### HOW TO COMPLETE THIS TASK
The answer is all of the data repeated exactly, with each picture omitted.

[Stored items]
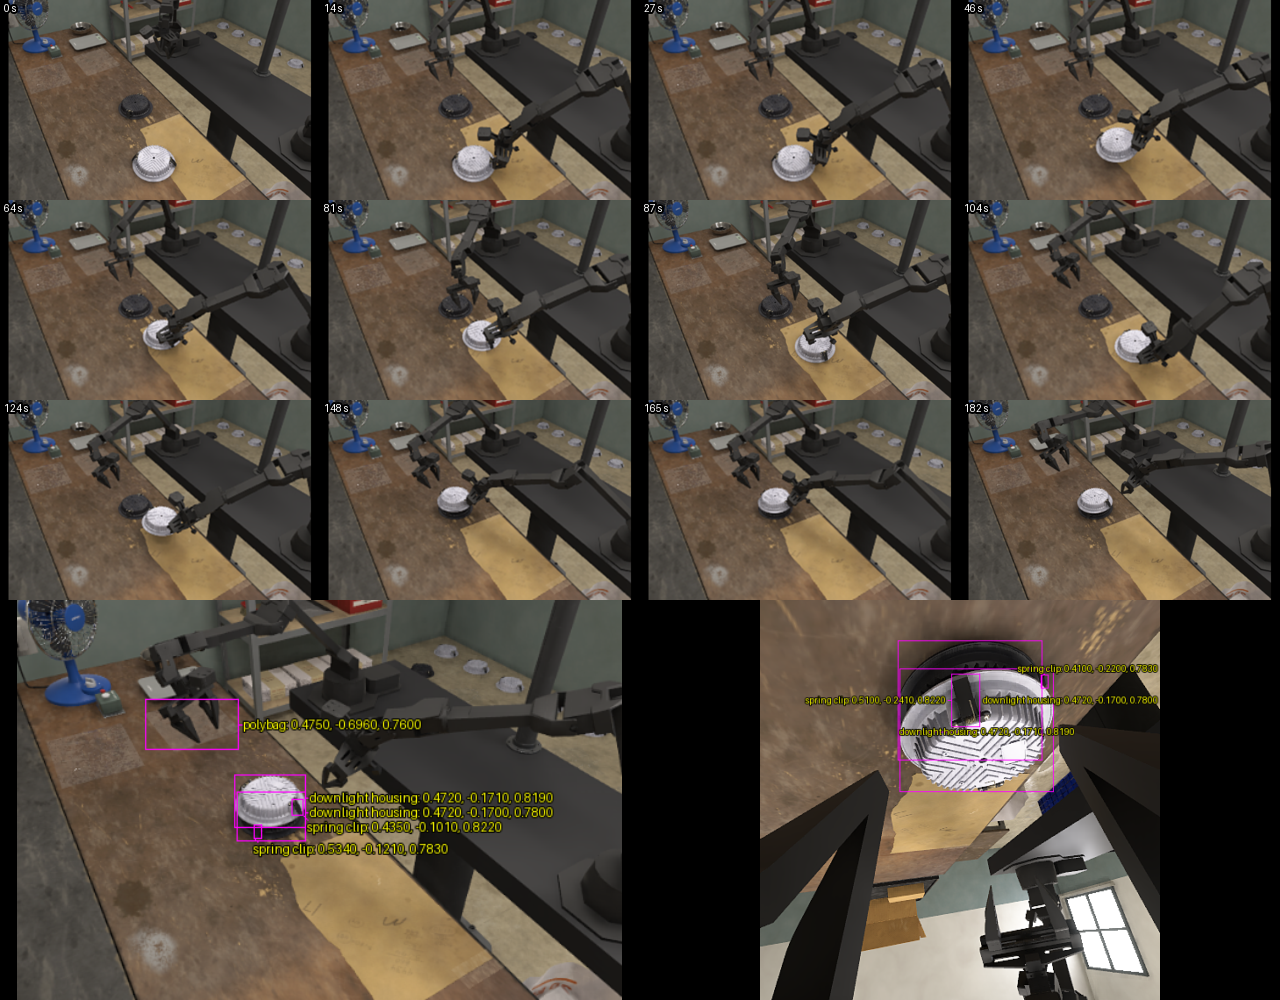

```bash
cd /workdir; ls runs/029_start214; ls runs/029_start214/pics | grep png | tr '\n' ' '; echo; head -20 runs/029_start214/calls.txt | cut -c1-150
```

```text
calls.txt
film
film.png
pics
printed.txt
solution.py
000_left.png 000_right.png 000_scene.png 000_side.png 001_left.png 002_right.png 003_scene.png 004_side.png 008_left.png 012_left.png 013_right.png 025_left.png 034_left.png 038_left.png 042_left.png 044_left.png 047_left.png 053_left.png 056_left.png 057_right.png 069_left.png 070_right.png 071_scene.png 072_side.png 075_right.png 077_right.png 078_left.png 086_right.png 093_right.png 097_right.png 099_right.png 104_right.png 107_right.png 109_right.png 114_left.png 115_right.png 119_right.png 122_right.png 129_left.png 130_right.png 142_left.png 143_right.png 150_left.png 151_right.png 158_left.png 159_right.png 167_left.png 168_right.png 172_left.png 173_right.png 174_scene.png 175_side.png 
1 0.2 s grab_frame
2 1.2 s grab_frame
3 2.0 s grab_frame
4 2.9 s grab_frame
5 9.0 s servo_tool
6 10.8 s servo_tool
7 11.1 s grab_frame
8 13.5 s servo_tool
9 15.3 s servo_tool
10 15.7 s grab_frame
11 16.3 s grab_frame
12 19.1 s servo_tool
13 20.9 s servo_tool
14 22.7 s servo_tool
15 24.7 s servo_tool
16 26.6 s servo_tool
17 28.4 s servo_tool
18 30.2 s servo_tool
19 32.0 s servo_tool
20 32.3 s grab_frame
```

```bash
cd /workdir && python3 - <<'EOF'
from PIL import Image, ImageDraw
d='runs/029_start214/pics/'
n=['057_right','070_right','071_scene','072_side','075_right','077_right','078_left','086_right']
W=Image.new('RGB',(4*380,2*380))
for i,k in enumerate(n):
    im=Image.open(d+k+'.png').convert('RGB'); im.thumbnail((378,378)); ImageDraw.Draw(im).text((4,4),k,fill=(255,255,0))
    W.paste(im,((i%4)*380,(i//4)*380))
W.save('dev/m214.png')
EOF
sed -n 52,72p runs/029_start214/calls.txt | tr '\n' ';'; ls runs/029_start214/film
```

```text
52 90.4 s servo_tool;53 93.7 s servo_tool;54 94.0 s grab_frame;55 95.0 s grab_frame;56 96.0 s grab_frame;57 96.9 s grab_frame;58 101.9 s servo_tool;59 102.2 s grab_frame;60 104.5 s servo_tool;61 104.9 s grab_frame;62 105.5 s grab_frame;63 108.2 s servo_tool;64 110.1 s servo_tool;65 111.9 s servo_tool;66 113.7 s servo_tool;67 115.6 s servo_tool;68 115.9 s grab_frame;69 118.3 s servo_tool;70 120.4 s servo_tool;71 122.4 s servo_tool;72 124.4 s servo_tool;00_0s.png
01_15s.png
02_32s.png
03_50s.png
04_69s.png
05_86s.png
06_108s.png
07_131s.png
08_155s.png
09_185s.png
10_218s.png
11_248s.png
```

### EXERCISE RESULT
```bash
cd /workdir; ls runs/029_start214; ls runs/029_start214/pics | grep png | tr '\n' ' '; echo; head -20 runs/029_start214/calls.txt | cut -c1-150
```

```text
calls.txt
film
film.png
pics
printed.txt
solution.py
000_left.png 000_right.png 000_scene.png 000_side.png 001_left.png 002_right.png 003_scene.png 004_side.png 008_left.png 012_left.png 013_right.png 025_left.png 034_left.png 038_left.png 042_left.png 044_left.png 047_left.png 053_left.png 056_left.png 057_right.png 069_left.png 070_right.png 071_scene.png 072_side.png 075_right.png 077_right.png 078_left.png 086_right.png 093_right.png 097_right.png 099_right.png 104_right.png 107_right.png 109_right.png 114_left.png 115_right.png 119_right.png 122_right.png 129_left.png 130_right.png 142_left.png 143_right.png 150_left.png 151_right.png 158_left.png 159_right.png 167_left.png 168_right.png 172_left.png 173_right.png 174_scene.png 175_side.png 
1 0.2 s grab_frame
2 1.2 s grab_frame
3 2.0 s grab_frame
4 2.9 s grab_frame
5 9.0 s servo_tool
6 10.8 s servo_tool
7 11.1 s grab_frame
8 13.5 s servo_tool
9 15.3 s servo_tool
10 15.7 s grab_frame
11 16.3 s grab_frame
12 19.1 s servo_tool
13 20.9 s servo_tool
14 22.7 s servo_tool
15 24.7 s servo_tool
16 26.6 s servo_tool
17 28.4 s servo_tool
18 30.2 s servo_tool
19 32.0 s servo_tool
20 32.3 s grab_frame
```

```bash
cd /workdir && python3 - <<'EOF'
from PIL import Image, ImageDraw
d='runs/029_start214/pics/'
n=['057_right','070_right','071_scene','072_side','075_right','077_right','078_left','086_right']
W=Image.new('RGB',(4*380,2*380))
for i,k in enumerate(n):
    im=Image.open(d+k+'.png').convert('RGB'); im.thumbnail((378,378)); ImageDraw.Draw(im).text((4,4),k,fill=(255,255,0))
    W.paste(im,((i%4)*380,(i//4)*380))
W.save('dev/m214.png')
EOF
sed -n 52,72p runs/029_start214/calls.txt | tr '\n' ';'; ls runs/029_start214/film
```

```text
52 90.4 s servo_tool;53 93.7 s servo_tool;54 94.0 s grab_frame;55 95.0 s grab_frame;56 96.0 s grab_frame;57 96.9 s grab_frame;58 101.9 s servo_tool;59 102.2 s grab_frame;60 104.5 s servo_tool;61 104.9 s grab_frame;62 105.5 s grab_frame;63 108.2 s servo_tool;64 110.1 s servo_tool;65 111.9 s servo_tool;66 113.7 s servo_tool;67 115.6 s servo_tool;68 115.9 s grab_frame;69 118.3 s servo_tool;70 120.4 s servo_tool;71 122.4 s servo_tool;72 124.4 s servo_tool;00_0s.png
01_15s.png
02_32s.png
03_50s.png
04_69s.png
05_86s.png
06_108s.png
07_131s.png
08_155s.png
09_185s.png
10_218s.png
11_248s.png
```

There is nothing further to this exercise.